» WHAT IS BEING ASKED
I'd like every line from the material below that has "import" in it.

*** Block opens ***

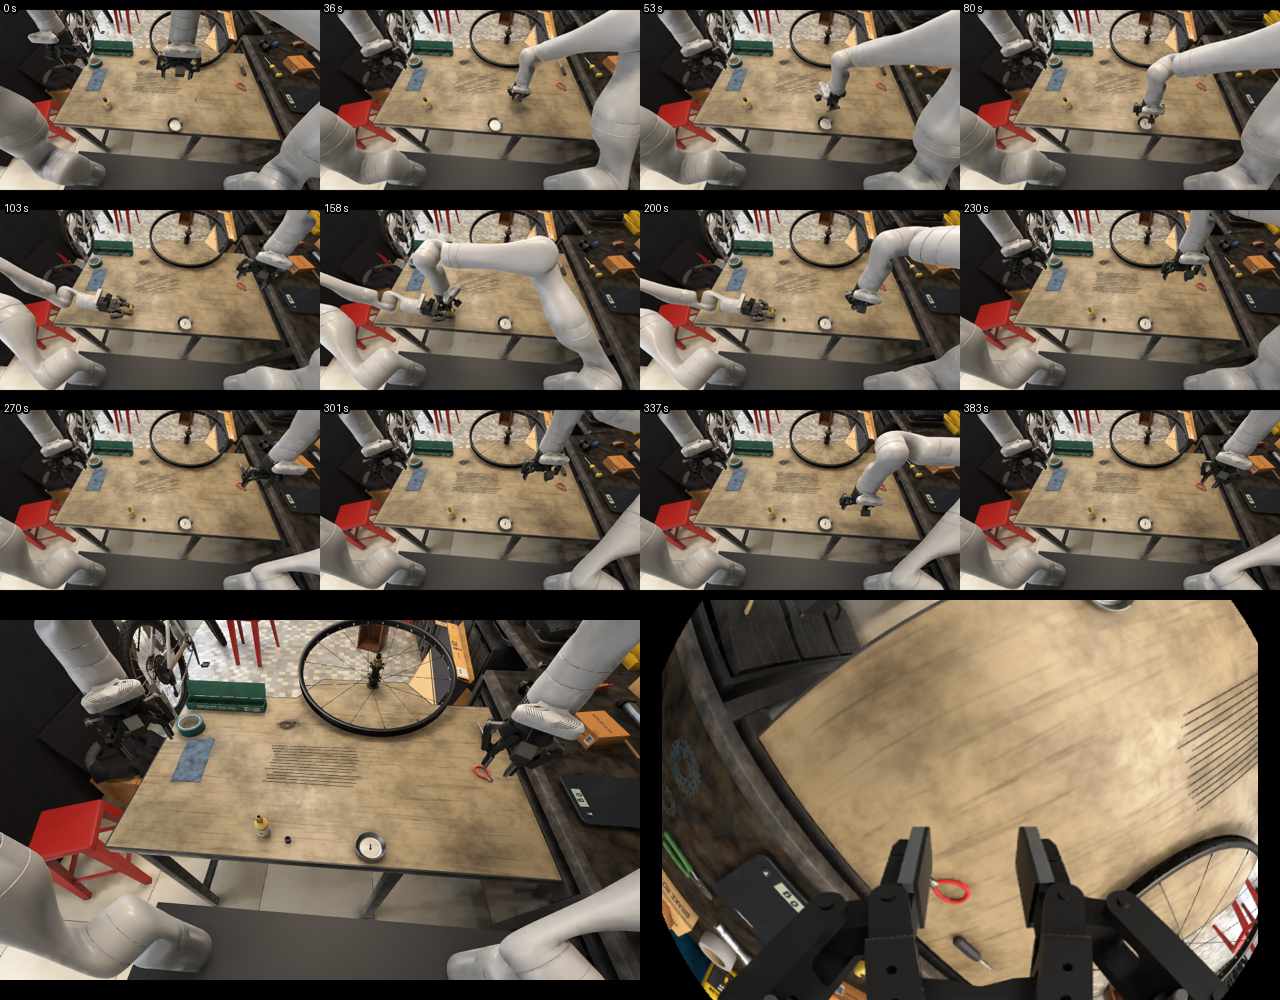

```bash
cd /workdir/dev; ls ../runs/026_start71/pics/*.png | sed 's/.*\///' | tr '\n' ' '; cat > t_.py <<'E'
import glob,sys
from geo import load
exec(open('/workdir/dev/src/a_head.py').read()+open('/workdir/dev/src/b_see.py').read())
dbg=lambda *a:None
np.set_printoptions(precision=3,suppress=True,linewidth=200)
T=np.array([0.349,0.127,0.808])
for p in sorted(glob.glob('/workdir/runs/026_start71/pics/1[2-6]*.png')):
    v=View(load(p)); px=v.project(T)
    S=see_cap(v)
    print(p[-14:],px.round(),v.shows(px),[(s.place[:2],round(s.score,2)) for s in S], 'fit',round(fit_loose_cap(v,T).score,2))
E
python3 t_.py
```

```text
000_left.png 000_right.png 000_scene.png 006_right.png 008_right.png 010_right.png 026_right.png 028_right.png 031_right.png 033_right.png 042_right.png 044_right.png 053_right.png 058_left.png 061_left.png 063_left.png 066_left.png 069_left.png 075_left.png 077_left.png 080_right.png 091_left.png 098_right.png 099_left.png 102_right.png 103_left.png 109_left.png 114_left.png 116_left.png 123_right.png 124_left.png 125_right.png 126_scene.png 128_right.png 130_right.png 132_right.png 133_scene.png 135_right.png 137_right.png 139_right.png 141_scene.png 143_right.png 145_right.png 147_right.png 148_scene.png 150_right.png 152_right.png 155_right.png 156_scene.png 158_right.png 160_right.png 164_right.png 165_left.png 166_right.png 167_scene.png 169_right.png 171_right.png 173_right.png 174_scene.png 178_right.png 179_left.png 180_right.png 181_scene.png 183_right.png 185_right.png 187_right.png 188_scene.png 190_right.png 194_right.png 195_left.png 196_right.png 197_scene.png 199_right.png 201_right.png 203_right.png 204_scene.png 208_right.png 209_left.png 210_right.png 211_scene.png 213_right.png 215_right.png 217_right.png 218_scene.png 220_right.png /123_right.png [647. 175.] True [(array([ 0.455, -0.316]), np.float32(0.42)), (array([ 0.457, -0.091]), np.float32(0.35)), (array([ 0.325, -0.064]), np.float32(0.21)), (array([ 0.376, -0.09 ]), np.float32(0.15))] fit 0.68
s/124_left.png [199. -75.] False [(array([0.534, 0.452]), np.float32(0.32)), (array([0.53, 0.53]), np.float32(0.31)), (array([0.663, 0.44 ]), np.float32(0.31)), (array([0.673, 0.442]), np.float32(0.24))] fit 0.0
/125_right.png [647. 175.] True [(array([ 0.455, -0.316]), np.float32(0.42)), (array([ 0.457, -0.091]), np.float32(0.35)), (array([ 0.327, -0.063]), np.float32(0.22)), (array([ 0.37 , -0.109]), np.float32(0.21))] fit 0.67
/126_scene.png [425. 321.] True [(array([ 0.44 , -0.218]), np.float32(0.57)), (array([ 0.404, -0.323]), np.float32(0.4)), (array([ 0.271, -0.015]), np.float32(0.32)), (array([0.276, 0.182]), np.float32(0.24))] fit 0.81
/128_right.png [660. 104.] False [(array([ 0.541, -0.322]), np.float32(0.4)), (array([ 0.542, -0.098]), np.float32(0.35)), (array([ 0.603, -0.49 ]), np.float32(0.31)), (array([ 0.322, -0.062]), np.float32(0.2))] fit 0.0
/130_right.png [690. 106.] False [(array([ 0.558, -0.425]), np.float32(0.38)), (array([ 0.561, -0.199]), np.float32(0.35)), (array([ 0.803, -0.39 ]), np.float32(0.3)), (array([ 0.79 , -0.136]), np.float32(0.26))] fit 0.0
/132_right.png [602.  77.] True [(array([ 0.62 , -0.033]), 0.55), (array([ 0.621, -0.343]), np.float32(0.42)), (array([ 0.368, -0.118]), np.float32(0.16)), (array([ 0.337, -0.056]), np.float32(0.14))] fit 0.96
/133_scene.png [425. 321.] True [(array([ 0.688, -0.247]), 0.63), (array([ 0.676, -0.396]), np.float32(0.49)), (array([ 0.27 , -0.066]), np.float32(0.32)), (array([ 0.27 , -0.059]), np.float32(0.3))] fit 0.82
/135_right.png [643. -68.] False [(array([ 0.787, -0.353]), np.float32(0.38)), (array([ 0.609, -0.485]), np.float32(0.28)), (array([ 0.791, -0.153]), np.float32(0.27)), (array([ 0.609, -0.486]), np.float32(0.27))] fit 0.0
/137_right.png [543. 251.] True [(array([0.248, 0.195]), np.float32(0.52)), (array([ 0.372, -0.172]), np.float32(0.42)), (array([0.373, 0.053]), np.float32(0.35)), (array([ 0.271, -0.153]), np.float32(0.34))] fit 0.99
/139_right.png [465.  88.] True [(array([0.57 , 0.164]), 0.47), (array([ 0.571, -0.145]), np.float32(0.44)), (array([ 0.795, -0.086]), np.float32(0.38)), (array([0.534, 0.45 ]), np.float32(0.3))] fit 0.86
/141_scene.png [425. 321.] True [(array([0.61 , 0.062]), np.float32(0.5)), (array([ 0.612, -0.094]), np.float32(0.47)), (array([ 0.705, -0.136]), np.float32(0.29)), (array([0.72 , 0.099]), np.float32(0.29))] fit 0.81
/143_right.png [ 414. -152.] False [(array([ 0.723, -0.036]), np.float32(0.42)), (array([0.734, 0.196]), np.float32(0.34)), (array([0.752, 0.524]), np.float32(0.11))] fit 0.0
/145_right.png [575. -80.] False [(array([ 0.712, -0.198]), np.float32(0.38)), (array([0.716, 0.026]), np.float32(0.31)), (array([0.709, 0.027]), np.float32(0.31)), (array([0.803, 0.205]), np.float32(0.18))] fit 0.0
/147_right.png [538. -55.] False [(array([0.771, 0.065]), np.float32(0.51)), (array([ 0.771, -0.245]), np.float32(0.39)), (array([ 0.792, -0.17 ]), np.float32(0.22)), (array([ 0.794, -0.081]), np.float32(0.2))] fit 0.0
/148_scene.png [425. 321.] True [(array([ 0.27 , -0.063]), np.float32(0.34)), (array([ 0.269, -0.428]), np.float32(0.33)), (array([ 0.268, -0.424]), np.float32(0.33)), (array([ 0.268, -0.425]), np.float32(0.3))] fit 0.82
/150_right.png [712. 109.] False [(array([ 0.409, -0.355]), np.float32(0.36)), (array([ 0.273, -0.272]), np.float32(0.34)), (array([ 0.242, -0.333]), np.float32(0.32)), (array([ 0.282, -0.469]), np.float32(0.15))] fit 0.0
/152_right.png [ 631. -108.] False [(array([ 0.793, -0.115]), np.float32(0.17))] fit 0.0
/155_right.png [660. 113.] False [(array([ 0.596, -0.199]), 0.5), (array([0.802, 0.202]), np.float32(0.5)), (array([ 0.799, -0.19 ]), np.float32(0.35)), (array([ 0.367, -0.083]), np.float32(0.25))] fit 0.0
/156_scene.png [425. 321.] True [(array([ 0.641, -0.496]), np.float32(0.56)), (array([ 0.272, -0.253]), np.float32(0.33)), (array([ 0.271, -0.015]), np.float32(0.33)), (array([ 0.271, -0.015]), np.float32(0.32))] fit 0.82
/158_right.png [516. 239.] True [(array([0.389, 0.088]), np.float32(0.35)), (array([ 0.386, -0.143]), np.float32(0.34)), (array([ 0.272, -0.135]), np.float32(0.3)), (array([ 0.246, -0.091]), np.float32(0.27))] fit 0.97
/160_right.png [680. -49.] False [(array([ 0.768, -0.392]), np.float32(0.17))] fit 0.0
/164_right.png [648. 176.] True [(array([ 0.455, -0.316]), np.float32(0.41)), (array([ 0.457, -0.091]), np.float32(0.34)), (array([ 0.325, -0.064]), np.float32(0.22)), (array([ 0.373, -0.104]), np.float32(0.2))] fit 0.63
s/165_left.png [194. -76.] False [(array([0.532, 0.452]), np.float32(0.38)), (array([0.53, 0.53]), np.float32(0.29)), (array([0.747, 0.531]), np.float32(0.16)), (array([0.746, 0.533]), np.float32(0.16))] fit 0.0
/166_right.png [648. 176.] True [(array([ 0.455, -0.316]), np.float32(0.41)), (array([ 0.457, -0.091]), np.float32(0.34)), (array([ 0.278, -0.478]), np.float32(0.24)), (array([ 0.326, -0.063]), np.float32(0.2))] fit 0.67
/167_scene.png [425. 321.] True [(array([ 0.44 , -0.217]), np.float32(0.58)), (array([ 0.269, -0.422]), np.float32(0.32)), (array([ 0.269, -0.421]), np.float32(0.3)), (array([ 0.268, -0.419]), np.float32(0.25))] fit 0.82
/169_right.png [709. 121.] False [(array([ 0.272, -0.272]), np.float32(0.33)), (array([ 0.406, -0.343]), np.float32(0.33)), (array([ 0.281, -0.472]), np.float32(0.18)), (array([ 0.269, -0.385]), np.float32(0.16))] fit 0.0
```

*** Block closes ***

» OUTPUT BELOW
import glob,sys
from geo import load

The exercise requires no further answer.